On the 3rd of October, 2006, Nicolas Makris watched a quarter of a billion fish gather in the same place. They were Atlantic herring, one of the most abundant fishes in the ocean and one prone to gathering in massive schools. This was the first time that anyone had watched the full scope of the event, much less capture it on video.
The first signs of the amassing herring appeared around 5pm and by sunset, the gathering had begun in earnest. Once a critical level of fish was reached, the shoal expanded at a breakneck pace, suddenly growing to cover tens of kilometres within the hour. By midnight, the shoal contained about 250,000,000 individuals – 50,000 tonnes of fish gathered in one place.
The ability of fish to congregate in gigantic schools may be familiar but until now, we’ve known remarkably little about the things that set off these gatherings. Without Facebook as a coordinator, what causes small groups of herring to take sociability to an extreme? Scientists have tried to follow gathering fish aboard research vessels but these can usually only see a small fraction of the massive schools are any one time.
Makris wasn’t so hampered.
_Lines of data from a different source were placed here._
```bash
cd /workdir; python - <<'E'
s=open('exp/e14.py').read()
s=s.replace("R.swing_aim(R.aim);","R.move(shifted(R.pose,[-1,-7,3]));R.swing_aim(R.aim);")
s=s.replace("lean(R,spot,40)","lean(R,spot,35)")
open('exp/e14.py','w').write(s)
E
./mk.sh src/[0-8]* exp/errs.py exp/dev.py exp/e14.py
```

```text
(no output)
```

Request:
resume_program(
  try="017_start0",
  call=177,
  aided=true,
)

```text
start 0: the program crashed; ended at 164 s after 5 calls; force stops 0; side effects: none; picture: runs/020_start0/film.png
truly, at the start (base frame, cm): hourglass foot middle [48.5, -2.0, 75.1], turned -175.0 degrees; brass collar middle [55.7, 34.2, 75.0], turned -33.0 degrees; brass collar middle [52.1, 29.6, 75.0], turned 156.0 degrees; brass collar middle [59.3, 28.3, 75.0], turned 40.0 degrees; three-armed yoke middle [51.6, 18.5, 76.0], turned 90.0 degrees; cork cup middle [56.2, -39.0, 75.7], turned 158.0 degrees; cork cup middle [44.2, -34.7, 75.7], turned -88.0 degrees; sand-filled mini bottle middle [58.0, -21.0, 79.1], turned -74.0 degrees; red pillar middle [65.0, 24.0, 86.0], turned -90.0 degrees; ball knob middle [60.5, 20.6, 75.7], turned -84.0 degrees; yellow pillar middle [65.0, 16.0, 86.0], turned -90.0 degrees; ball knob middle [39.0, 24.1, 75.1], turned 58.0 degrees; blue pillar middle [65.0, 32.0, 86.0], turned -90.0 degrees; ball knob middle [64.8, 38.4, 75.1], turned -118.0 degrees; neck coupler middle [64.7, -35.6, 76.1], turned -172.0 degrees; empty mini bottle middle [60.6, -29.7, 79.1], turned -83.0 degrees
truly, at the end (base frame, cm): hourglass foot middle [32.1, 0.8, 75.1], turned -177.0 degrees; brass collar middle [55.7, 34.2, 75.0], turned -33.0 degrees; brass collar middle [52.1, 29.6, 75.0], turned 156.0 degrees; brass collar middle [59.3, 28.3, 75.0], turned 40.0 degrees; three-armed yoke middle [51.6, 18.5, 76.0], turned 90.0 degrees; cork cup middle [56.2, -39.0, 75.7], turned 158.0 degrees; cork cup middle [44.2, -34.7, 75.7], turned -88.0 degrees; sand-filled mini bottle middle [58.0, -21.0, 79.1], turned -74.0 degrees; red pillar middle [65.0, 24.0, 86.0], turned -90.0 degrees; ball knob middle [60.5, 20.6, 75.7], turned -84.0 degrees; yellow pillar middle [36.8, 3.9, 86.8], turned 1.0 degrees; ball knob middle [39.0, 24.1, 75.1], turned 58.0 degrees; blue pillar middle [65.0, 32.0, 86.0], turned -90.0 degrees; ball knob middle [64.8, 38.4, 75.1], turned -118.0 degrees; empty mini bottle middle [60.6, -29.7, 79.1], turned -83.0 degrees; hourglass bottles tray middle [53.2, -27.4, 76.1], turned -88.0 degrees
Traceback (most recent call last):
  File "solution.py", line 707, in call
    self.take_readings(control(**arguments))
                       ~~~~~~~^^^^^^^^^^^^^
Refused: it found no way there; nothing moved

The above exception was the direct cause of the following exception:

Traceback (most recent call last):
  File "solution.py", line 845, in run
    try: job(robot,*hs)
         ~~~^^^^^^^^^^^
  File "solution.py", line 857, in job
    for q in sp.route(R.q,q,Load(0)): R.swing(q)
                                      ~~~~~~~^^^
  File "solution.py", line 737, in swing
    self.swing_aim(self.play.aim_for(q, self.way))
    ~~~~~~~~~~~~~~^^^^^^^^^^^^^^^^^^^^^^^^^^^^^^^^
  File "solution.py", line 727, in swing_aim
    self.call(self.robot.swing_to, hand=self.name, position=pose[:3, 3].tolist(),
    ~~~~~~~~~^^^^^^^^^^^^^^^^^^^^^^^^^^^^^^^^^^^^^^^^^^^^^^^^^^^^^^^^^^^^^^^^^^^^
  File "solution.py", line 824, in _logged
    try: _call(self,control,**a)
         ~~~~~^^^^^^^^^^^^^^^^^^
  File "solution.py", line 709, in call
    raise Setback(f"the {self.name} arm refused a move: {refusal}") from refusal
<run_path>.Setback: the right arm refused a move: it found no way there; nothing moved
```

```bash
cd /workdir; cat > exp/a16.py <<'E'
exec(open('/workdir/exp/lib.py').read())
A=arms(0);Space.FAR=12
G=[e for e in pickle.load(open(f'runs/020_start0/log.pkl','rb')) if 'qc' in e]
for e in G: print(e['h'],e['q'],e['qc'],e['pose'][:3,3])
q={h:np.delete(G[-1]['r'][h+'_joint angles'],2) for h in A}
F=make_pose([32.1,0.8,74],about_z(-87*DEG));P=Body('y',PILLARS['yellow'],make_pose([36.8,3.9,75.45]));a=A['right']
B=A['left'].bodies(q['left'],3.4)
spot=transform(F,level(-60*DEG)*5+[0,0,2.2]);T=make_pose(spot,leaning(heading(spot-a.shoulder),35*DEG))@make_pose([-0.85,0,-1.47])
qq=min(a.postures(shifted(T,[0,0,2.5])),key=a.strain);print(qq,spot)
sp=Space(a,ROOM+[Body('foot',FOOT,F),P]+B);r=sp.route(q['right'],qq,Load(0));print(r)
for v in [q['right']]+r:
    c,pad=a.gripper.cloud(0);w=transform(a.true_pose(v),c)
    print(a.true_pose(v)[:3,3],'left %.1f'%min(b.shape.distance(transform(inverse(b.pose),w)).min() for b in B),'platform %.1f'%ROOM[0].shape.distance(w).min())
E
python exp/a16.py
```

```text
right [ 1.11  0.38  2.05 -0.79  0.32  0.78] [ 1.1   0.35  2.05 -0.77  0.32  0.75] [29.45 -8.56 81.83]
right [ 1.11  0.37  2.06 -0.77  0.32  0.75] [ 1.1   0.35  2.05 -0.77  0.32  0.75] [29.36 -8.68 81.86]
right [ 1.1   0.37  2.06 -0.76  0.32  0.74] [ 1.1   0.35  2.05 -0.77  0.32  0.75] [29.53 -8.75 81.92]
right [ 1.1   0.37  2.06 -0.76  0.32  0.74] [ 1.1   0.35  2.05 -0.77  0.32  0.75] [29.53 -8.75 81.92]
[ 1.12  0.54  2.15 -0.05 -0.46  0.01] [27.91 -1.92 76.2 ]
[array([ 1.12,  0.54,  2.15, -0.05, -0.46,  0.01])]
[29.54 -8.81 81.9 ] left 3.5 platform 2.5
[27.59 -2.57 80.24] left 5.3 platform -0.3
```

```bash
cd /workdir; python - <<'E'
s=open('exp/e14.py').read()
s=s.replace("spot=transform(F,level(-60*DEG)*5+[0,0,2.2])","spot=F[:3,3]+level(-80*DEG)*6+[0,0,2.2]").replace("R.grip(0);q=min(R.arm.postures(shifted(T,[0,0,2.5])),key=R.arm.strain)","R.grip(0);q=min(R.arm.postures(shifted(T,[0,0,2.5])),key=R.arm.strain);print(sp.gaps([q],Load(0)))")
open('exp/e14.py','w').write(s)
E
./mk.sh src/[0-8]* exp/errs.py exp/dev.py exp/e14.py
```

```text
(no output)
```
He used a new technique called Ocean Acoustic Waveguide Remote Sensing (OAWRS) that can visualise fish populations over vast distances in real-time. It needs two ships, one to send out sound waves in all directions and a second to pick up their echoes as they bounce off fish and floor alike.
In an instant, it can scan an area of ocean 100km in diameter, and it can update its images every 75 seconds, providing an unprecedented view of the genesis of herring shoals. The location was Georges Bank off the coast of Maine, where herring migrate to spawn in early autumn. Makris pointed his instruments at an area where herring historically gather, and waited.